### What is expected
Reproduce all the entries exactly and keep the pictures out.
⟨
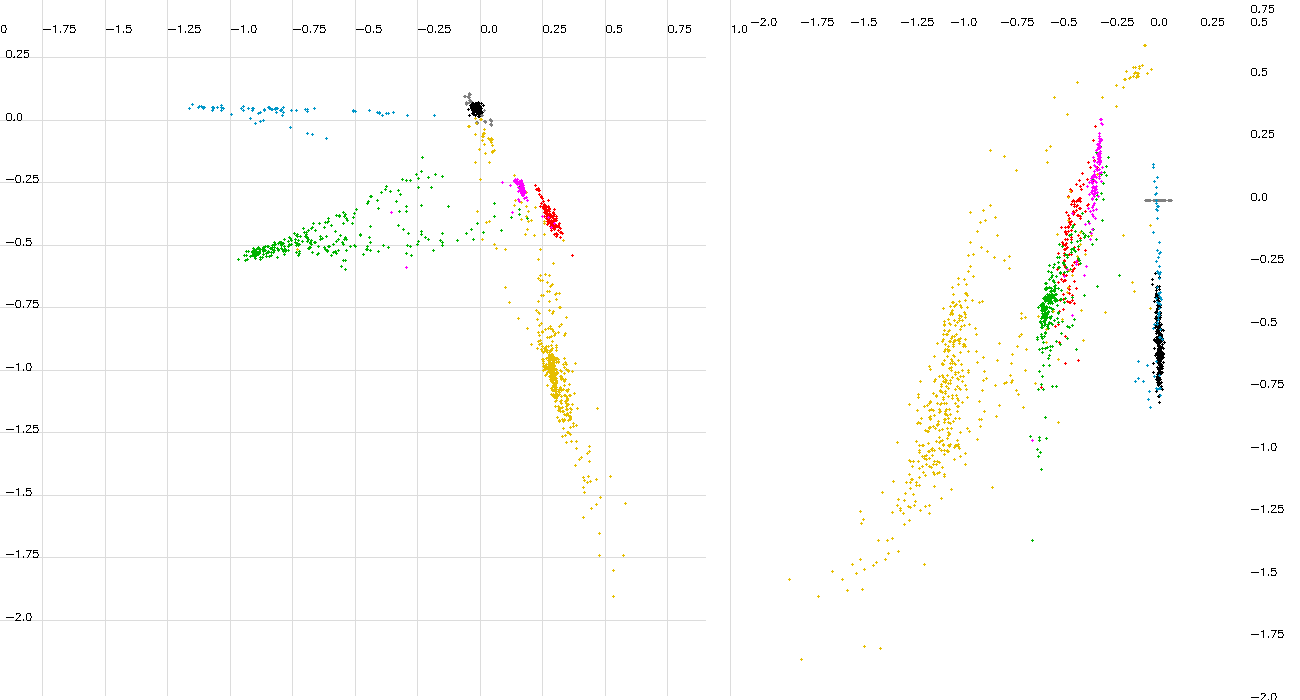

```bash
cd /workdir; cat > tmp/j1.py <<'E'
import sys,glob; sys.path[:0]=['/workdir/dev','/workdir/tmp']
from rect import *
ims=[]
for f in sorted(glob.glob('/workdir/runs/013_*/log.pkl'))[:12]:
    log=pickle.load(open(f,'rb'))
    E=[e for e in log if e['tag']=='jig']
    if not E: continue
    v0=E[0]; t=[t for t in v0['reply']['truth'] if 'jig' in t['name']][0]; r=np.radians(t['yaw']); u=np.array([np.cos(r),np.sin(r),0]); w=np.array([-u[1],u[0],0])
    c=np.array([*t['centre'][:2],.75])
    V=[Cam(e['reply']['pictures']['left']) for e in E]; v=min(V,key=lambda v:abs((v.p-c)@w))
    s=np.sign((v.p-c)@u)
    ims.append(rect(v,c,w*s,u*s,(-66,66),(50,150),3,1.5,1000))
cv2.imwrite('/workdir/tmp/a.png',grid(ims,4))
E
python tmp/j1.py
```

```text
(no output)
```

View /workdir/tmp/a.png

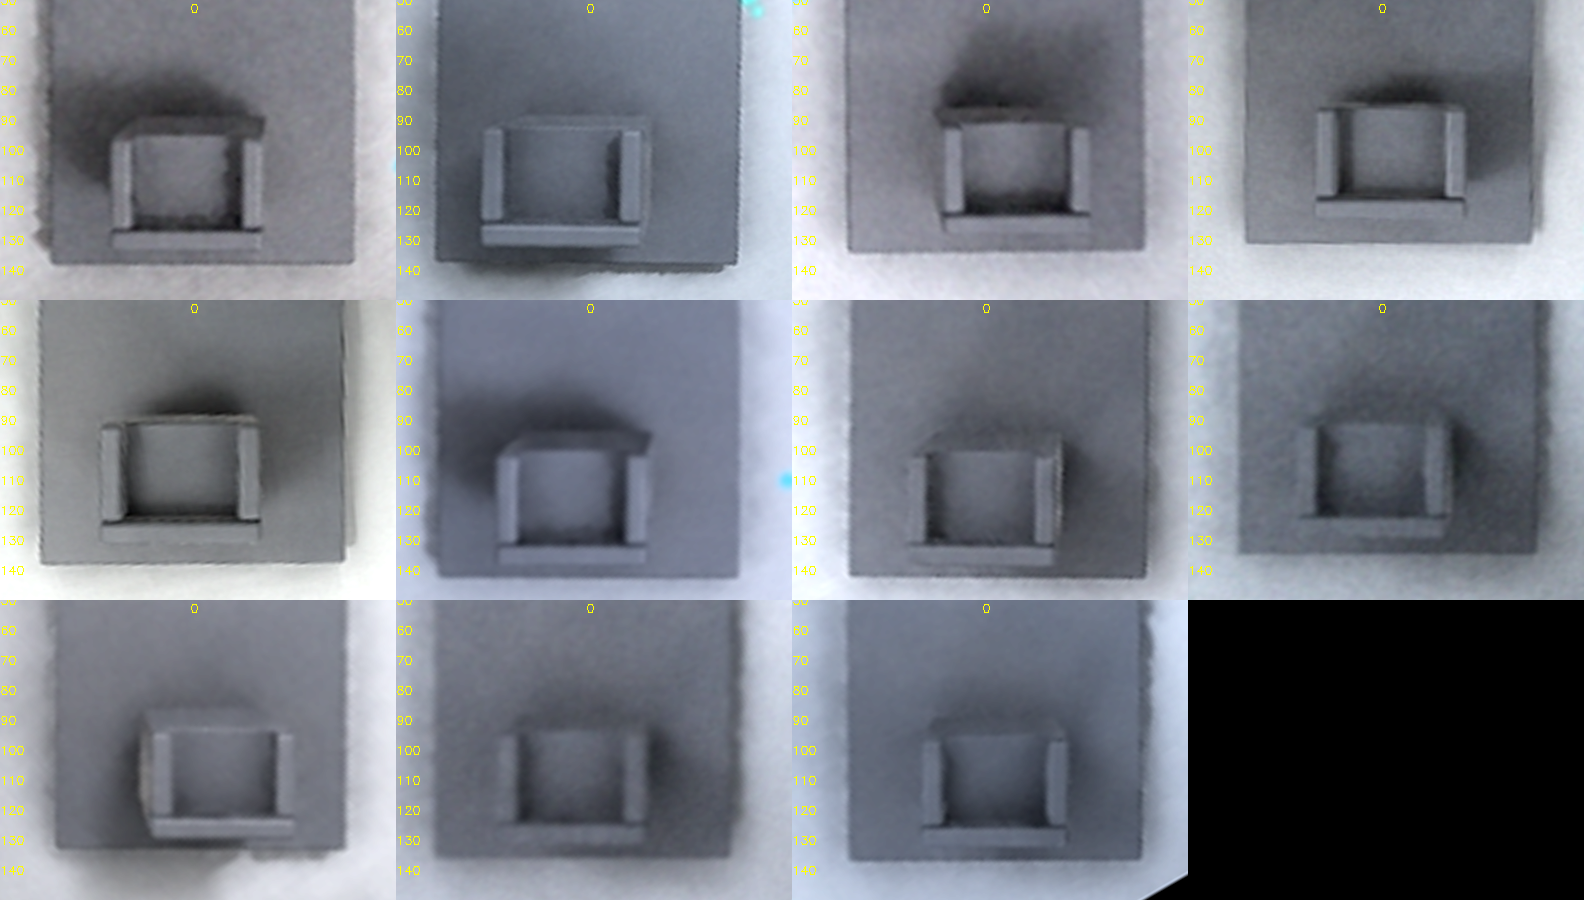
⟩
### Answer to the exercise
```bash
cd /workdir; cat > tmp/j1.py <<'E'
import sys,glob; sys.path[:0]=['/workdir/dev','/workdir/tmp']
from rect import *
ims=[]
for f in sorted(glob.glob('/workdir/runs/013_*/log.pkl'))[:12]:
    log=pickle.load(open(f,'rb'))
    E=[e for e in log if e['tag']=='jig']
    if not E: continue
    v0=E[0]; t=[t for t in v0['reply']['truth'] if 'jig' in t['name']][0]; r=np.radians(t['yaw']); u=np.array([np.cos(r),np.sin(r),0]); w=np.array([-u[1],u[0],0])
    c=np.array([*t['centre'][:2],.75])
    V=[Cam(e['reply']['pictures']['left']) for e in E]; v=min(V,key=lambda v:abs((v.p-c)@w))
    s=np.sign((v.p-c)@u)
    ims.append(rect(v,c,w*s,u*s,(-66,66),(50,150),3,1.5,1000))
cv2.imwrite('/workdir/tmp/a.png',grid(ims,4))
E
python tmp/j1.py
```

```text
(no output)
```

View /workdir/tmp/a.png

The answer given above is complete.